1-You said: " The net force comes from free electrons moving on the surface", I can understand that OLNY the electrons on the sphere-surface facing the plate are the ones responsible for the attraction force and thus the electrons on that surface are moving . good so far.

2-This is the part I keep reading everywhere but I don't understand, the actions/electrons inside the metal sphere asyou said:

"..they will all cancel as the electric field is 0."

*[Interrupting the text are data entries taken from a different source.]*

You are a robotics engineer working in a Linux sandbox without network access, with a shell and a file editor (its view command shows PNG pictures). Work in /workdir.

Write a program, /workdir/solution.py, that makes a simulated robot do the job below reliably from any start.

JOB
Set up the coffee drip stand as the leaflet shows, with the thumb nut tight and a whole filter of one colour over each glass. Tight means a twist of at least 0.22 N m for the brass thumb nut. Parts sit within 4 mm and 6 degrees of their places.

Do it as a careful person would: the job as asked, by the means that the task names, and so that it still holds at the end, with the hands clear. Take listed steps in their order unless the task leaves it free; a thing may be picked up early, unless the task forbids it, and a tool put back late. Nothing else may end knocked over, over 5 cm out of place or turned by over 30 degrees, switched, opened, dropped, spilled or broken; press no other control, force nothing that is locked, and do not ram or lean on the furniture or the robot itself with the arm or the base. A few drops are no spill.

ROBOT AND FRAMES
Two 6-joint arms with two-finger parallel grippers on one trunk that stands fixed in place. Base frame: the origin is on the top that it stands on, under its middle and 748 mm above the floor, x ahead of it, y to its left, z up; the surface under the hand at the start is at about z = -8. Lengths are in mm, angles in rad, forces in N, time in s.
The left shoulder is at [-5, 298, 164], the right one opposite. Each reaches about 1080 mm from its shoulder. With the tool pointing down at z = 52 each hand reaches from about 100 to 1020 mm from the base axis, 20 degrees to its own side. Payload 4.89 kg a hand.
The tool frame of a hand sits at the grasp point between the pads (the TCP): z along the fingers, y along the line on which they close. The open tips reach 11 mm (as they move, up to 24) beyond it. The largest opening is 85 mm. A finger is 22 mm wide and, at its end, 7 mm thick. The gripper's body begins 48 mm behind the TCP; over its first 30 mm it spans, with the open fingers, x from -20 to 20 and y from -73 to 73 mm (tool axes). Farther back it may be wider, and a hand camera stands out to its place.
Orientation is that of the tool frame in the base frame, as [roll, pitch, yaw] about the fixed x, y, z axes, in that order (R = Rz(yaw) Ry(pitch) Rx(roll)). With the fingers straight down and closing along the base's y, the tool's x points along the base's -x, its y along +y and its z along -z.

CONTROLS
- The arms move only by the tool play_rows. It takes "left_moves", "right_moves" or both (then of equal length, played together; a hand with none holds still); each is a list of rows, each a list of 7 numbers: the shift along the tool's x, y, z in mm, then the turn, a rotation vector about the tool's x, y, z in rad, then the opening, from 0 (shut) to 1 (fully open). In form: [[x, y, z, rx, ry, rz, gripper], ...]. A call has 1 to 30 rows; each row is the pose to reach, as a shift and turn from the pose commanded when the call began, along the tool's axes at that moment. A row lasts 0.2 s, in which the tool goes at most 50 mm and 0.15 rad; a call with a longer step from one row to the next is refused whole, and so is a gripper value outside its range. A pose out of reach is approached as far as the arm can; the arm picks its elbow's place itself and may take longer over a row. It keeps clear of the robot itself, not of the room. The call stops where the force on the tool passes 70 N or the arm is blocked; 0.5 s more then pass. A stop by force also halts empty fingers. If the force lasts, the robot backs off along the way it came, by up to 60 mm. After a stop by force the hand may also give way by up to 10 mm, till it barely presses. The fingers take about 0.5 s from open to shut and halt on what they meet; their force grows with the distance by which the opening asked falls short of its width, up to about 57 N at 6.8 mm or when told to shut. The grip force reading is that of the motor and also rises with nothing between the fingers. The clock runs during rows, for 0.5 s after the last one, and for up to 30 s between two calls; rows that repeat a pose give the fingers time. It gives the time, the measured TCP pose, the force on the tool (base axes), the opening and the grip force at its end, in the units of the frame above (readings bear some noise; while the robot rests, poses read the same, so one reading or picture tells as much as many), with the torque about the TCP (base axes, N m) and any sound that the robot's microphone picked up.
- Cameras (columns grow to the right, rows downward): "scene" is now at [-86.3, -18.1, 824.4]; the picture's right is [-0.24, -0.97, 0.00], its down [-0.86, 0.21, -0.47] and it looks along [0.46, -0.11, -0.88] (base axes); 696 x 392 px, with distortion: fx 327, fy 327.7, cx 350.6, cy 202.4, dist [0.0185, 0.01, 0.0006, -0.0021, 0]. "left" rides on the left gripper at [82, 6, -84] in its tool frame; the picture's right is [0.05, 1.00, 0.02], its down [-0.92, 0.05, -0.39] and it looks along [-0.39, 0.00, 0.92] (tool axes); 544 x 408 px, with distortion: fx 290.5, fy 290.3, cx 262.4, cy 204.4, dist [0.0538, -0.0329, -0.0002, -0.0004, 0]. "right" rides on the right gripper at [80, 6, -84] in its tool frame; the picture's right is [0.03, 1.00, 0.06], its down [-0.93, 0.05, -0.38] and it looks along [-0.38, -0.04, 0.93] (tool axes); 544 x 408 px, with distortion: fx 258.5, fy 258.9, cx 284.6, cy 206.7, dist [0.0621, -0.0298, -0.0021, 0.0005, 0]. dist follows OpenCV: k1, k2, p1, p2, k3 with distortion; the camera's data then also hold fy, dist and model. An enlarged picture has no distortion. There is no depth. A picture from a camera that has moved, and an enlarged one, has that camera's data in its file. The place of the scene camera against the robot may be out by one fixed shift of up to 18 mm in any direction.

I wish there is a simple drawing/diagram of a sphere and the charges that shows this, For instance I know what "canceling out means", by all means all atoms inside a "neutral" sphere do cancel out as well, but what I would love to know is(knwoing that they cancel out):

Are the atoms´ charge distribution different inside a charged/affected solid sphere if we magically see them under magnification? certainly the atoms will cancel out but is their distrubtion/electron position in an "charged/attracted" sphere just like in a neutral sphere.. really?

Thanks
Regards
 
  • #4
Well, you have missing electrons on the far side, which will give some repulsion (more positive charges there => more repulsion). In a uniform field, both effects cancel and the total force on the ball is 0.

Are the atoms´ charge distribution different inside a charged/affected solid sphere if we magically see them under magnification?
Different from a solid sphere without external fields? No, they are not.
 
  • #5
Peter Ahlman said:
Hi, I have read about electric charge and tried to understand one particular thing but still couldnt:

If we positively charge a big metal plate with very high voltage and approach to it a small solid neutral metal sphere, the smaller sphere obviously will get attracted, i.e. a force will assert itself between the metal bodies.

Where did you get that? I don't think charged plate would attract neutrally charged metal sphere any more than it would attract plastic ping-pong ball.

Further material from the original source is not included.